UK Research and Innovation has signed a joint statement committing to the rapid and widespread sharing of research data and findings relevant to the Covid-19 pandemic.

Four unions are demanding the scrapping of tuition fees for all student nurses, which they say have left the nursing workforce with “one arm effectively tied behind its back” during the pandemic.

Europe
Research leaders have welcomed the success of a global fundraising drive for Covid-19 R&D, which has raised $8 billion for work on vaccines, diagnostic tests and therapeutics, and moves to make them accessible and affordable worldwide.

The European Commission’s plan to steer EU member states’ research and innovation on Covid-19 “lacks a clear international dimension”, an influential advisory committee has said.
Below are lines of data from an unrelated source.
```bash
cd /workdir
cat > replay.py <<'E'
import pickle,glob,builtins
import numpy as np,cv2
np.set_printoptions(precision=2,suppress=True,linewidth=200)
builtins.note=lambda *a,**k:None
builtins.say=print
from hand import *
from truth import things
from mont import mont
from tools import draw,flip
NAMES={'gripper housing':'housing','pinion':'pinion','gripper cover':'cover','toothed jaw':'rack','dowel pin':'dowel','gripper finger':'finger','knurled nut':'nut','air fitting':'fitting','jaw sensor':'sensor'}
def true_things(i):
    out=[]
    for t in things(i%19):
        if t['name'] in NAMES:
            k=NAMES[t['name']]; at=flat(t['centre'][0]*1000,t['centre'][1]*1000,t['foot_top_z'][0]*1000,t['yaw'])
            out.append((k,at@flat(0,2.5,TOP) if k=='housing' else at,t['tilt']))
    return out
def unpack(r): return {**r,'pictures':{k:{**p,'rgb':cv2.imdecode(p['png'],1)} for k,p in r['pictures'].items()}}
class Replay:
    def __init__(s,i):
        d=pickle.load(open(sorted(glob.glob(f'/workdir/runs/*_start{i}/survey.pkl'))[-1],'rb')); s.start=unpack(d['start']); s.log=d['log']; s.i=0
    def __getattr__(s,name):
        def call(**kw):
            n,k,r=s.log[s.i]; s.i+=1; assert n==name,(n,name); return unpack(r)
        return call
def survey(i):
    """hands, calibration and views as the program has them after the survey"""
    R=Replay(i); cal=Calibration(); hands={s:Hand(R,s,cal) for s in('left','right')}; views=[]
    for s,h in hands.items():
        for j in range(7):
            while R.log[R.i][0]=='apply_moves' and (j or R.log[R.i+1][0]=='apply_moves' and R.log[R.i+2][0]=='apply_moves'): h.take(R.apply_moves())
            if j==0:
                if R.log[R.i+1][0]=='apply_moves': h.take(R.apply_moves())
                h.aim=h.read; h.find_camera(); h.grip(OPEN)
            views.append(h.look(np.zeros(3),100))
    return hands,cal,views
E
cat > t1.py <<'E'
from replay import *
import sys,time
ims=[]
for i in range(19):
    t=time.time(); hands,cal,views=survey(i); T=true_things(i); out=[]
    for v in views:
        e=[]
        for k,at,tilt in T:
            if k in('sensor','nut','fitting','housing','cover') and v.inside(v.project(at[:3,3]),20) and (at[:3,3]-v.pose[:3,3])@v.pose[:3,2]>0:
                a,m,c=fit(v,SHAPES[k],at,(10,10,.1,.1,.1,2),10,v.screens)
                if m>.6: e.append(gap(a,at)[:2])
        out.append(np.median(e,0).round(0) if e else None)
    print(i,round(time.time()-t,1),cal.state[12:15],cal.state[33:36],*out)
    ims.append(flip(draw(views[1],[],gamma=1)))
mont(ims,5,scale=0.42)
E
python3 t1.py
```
World-renowned Belgian virologist Peter Piot has been appointed special adviser on Covid-19 to the president of the European Commission, Ursula von der Leyen.

The head of the health network of the European Institute of Innovation and Technology has said he is “frustrated” that the EIT has received no additional funding in response to the Covid-19 pandemic, despite a similar EU funder being showered with extra money.

Africa
Some research activities are taking place in locked-down South Africa, with permits offered for essential business on a case-by-case basis. But as the lockdown levels lift it’s unclear what qualifies and when urgent research can start again—and scientists whose work is time-sensitive are getting desperate.

South Africa’s higher education minister has admitted that half the country’s universities might not finish the 2020 academic year.